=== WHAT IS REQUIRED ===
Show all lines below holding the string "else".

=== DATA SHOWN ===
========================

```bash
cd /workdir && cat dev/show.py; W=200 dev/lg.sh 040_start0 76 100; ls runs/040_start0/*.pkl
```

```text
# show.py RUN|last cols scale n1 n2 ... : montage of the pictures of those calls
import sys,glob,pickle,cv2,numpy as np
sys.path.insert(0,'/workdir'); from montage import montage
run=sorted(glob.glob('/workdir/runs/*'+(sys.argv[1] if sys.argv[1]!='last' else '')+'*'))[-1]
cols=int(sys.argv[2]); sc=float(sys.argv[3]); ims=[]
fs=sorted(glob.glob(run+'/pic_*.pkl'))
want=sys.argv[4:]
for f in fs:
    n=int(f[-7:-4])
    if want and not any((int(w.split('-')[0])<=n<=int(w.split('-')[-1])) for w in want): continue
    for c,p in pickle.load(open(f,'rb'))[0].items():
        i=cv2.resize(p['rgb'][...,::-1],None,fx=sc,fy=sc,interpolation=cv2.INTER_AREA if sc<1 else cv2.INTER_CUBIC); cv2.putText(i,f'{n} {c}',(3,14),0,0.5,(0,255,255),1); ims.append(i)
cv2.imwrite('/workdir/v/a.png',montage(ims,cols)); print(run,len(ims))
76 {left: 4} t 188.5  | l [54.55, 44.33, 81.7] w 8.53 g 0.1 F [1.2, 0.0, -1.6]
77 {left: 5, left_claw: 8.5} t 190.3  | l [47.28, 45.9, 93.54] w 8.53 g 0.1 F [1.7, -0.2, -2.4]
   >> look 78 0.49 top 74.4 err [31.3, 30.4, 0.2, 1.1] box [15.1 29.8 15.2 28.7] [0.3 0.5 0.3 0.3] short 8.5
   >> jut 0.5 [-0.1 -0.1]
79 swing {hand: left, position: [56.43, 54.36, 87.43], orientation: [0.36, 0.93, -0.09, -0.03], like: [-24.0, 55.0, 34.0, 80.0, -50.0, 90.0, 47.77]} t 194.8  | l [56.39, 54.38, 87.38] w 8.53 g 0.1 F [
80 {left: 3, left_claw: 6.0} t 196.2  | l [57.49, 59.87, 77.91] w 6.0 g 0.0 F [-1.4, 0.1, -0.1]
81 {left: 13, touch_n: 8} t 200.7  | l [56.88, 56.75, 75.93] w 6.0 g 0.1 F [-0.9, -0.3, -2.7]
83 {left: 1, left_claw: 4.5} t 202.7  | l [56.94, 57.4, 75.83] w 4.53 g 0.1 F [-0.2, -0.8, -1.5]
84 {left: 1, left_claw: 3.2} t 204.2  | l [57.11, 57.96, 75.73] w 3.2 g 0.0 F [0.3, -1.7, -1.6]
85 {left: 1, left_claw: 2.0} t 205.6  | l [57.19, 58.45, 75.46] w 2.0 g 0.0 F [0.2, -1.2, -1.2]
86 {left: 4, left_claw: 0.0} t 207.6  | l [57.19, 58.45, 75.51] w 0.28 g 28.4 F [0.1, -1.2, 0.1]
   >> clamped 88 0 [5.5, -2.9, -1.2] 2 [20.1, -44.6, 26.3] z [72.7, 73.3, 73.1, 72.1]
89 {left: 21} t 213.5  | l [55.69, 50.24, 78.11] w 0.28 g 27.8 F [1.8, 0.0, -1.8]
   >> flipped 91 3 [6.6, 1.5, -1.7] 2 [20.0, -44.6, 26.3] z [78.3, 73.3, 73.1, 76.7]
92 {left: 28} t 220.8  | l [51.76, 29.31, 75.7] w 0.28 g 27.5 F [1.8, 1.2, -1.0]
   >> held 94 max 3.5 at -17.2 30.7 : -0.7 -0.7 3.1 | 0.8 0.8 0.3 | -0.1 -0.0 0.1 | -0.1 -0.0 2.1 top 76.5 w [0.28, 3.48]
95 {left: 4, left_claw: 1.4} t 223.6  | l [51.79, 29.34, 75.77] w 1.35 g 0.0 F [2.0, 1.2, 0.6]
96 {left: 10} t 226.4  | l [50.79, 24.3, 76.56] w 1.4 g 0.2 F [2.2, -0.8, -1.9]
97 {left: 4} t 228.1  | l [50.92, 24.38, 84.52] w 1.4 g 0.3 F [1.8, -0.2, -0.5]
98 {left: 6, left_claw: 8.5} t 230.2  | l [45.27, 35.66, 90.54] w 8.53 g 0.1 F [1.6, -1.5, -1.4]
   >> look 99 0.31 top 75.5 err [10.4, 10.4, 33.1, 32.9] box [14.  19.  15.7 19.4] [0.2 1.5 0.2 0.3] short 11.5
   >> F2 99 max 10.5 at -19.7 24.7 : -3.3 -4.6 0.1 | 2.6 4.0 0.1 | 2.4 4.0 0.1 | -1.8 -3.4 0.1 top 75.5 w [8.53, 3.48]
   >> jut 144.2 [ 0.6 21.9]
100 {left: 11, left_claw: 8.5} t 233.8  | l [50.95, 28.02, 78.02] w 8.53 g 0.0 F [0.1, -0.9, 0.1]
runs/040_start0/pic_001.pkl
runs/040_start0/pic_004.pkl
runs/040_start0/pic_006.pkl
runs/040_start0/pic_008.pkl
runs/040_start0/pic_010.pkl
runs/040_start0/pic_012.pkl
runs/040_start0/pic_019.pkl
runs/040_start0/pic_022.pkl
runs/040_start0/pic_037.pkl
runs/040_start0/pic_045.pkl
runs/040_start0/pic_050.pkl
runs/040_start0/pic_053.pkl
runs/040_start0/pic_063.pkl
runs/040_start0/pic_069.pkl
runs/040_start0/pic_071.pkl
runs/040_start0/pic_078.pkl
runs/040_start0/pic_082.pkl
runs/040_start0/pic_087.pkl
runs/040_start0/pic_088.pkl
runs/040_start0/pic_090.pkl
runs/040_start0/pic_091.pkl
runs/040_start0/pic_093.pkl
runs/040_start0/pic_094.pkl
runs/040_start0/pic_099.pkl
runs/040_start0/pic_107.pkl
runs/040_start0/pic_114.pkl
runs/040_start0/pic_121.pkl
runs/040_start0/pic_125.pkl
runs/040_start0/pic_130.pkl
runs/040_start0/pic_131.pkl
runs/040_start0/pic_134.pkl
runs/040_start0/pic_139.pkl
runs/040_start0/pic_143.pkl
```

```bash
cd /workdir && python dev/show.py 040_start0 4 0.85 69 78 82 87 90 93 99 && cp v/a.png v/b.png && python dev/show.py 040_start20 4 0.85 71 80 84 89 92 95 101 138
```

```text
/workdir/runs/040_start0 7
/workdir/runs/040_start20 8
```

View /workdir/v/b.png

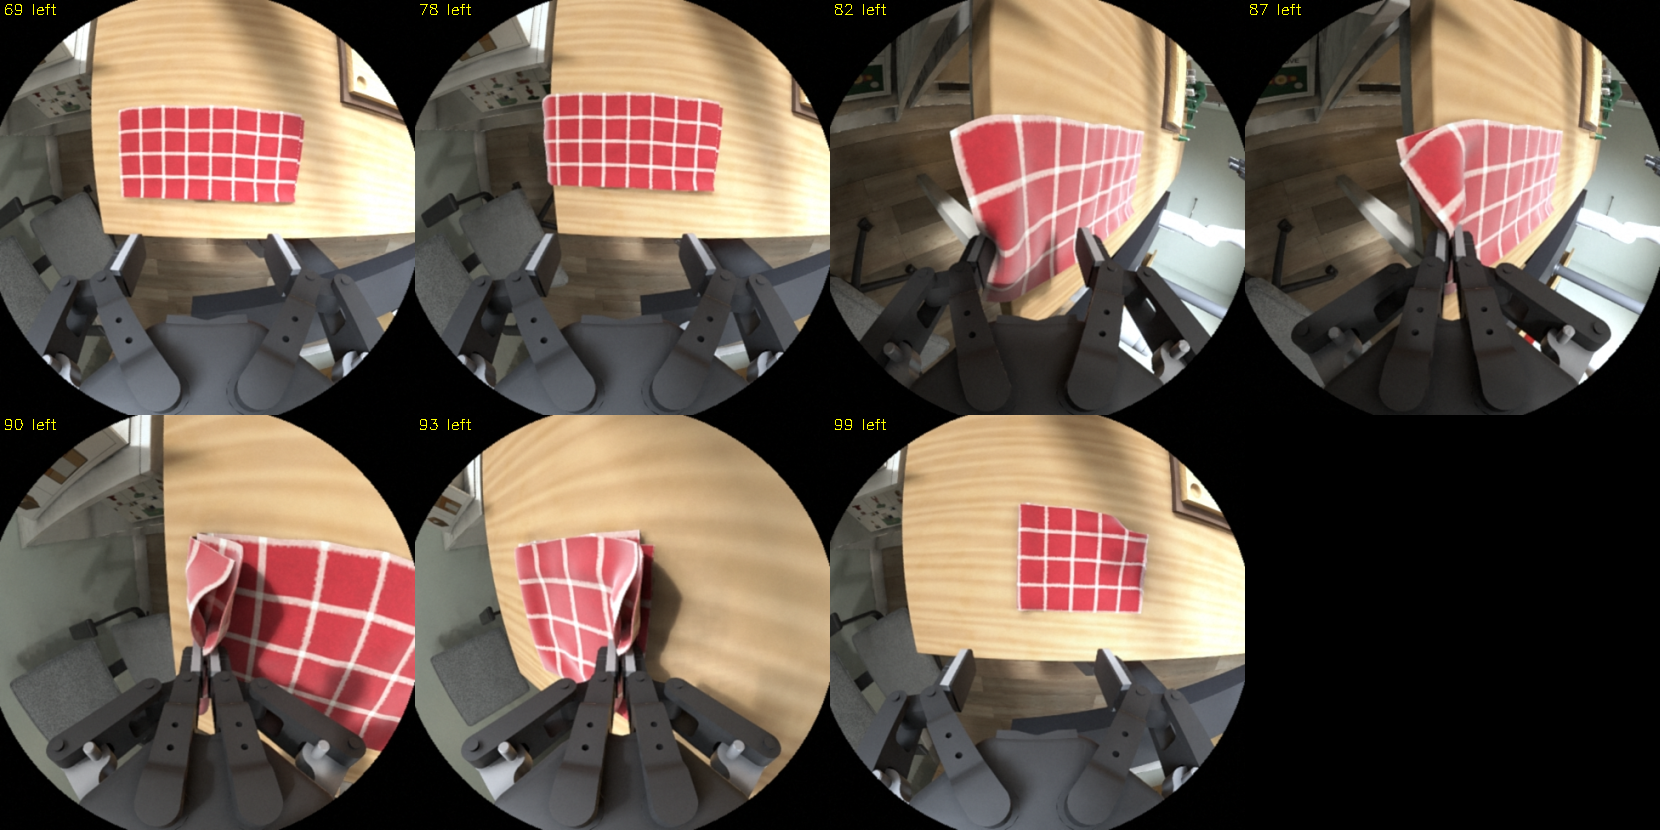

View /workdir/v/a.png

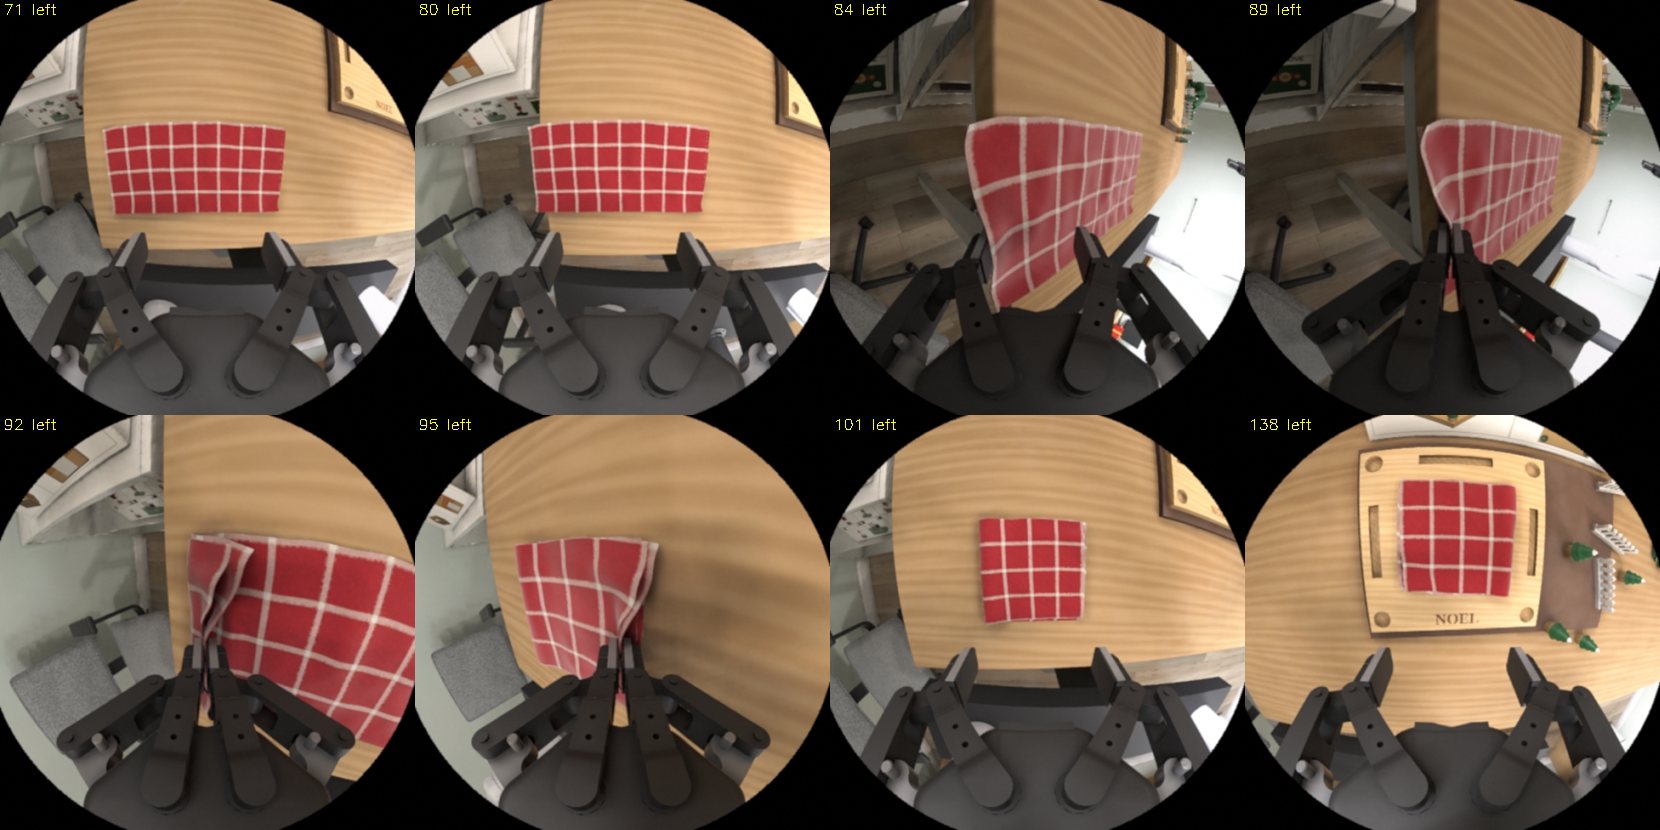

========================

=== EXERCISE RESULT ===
run=sorted(glob.glob('/workdir/runs/*'+(sys.argv[1] if sys.argv[1]!='last' else '')+'*'))[-1]
        i=cv2.resize(p['rgb'][...,::-1],None,fx=sc,fy=sc,interpolation=cv2.INTER_AREA if sc<1 else cv2.INTER_CUBIC); cv2.putText(i,f'{n} {c}',(3,14),0,0.5,(0,255,255),1); ims.append(i)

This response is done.